Our little clown loaches were clicking like crazy after I fed them tonight. It sounds like tapping a tiny pebble against the glass. It was only today that I discovered where the noise was coming from!

ants! Ants!! ANTS!!!

We were somewhat troubled by ants last night, but they lapped up that borax, and we don’t see them any more. It’s kind of a sick little monkey way of killing them; feed them something sweet that, when fed to their leader, kills their society.

a wee corner of Scotland at Ellesmere & McCowan

Serendipity: took a wrong turn coming out of the
federal building, and found ourselves in Scottish culinary heaven (which is not an oxymoron, I assure you). At the corner of Ellesmere & McCowan is The But ‘n’ Ben Butchers; they sell all sort of quality Scottish foods. So far, we’ve sampled and can approve their butcher’s pies, plain bread and empire biscuits. They’ve also got a supply of UK Heinz Beans, which knock the gummy North American beans into a cocked hat.
Next door but one is St Andrews Fish & Chips.

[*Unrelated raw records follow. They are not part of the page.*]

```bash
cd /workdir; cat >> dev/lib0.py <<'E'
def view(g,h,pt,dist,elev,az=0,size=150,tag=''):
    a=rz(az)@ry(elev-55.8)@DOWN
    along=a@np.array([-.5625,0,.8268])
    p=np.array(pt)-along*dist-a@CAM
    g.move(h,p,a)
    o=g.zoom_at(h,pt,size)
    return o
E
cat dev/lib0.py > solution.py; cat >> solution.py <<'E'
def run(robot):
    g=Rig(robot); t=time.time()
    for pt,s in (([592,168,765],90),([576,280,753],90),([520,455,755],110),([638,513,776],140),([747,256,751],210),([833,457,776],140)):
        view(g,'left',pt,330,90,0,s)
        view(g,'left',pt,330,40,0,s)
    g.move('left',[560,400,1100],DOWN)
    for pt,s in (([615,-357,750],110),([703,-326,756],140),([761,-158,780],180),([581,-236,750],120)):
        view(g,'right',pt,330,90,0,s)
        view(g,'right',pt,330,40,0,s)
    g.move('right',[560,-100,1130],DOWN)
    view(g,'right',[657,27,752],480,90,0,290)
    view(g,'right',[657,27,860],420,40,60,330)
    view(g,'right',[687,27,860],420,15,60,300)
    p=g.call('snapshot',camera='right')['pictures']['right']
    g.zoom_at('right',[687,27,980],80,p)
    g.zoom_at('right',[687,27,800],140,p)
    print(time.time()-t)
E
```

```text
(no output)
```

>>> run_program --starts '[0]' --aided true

They’re amazing. I think the chips (hand cut, of course) are deep fried in some unhealthy, but tasty, animal byproduct. And they have Irn Bru, too …

well, that was easy, maybe

Just did my citizenship test. 20 questions, two of which you must get right, three of which you must get at least one right, and fifteen non-mandatory questions. Pass mark is 12/20.

Seemed not very difficult, either:— who was the first prime minister, who can vote, when was the Charter introduced, when did Newfoundland & Labrador join the Confederacy, when did Nunavut become a territory; that sort of thing. To think I spent all that time worrying about natural resources, the third line of O Canada! and Lieutenant Governors (sings: Bartleman, Bartleman, Does everything a … hey, wait a minute, just what can a bartle do, anyway?).

It did dismay and astonish me how badly prepared some people were. About 5 out of the 40 people didn’t turn up, and maybe 10 people didn’t have the requisite papers. C’mon people, don’t you want to be Canadian?